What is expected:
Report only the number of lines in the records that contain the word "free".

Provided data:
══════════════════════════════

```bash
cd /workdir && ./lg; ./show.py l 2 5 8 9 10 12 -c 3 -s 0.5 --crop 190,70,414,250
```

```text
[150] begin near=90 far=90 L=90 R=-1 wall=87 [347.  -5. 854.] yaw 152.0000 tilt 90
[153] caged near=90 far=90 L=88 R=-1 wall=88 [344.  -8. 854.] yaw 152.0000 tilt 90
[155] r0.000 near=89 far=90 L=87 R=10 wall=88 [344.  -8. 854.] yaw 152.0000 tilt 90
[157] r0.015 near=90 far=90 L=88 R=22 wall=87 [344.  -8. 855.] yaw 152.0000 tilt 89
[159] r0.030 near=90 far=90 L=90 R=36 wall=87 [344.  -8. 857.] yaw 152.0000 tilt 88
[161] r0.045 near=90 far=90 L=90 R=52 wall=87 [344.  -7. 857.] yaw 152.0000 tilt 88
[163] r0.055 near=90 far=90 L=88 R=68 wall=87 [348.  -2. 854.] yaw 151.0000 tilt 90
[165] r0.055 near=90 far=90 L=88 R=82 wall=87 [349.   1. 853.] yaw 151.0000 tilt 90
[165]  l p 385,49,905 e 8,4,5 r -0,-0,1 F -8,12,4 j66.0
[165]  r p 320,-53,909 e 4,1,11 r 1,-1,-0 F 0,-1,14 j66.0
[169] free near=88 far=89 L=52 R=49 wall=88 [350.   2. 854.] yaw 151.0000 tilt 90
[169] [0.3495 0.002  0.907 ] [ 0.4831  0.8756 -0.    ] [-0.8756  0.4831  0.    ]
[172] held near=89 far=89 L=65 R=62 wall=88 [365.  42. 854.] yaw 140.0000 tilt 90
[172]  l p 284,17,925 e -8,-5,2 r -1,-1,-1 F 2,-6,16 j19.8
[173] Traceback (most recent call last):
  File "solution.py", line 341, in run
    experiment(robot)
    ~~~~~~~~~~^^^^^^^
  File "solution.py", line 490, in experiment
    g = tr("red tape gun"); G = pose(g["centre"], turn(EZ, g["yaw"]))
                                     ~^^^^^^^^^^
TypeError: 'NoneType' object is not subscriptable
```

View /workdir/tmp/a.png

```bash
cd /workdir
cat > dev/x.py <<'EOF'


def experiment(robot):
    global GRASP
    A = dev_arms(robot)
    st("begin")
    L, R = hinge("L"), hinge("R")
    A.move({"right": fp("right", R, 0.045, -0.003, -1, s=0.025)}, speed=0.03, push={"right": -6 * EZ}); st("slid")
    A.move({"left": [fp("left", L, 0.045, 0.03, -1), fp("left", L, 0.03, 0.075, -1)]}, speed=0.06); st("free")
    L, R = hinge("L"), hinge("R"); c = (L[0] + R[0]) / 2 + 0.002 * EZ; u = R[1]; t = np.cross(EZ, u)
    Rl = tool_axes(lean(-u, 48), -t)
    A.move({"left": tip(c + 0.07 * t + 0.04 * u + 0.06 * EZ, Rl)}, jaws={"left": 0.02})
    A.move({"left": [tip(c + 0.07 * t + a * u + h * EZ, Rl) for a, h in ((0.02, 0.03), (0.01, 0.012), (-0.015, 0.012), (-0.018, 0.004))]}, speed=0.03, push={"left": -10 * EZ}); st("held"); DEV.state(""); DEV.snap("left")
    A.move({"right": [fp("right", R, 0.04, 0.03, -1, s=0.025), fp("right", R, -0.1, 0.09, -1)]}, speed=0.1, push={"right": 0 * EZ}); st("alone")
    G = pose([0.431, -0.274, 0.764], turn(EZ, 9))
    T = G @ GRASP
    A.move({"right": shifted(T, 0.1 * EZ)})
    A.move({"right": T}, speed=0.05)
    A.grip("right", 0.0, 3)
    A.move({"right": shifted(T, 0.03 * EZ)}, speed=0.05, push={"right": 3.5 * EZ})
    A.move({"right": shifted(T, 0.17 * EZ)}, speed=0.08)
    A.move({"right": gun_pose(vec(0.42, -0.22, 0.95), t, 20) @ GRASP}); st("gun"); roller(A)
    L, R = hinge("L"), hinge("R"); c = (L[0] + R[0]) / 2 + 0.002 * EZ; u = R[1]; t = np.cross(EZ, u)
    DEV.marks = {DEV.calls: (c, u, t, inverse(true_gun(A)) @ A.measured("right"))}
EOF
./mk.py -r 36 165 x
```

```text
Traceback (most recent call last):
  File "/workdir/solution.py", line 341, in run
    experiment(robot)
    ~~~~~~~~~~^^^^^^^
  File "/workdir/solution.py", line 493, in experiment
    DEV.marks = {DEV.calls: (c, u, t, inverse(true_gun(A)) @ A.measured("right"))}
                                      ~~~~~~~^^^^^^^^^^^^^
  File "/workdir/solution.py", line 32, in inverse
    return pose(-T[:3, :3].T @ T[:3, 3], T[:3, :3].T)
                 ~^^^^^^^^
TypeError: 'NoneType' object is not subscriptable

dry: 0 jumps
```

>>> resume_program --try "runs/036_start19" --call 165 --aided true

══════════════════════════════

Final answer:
2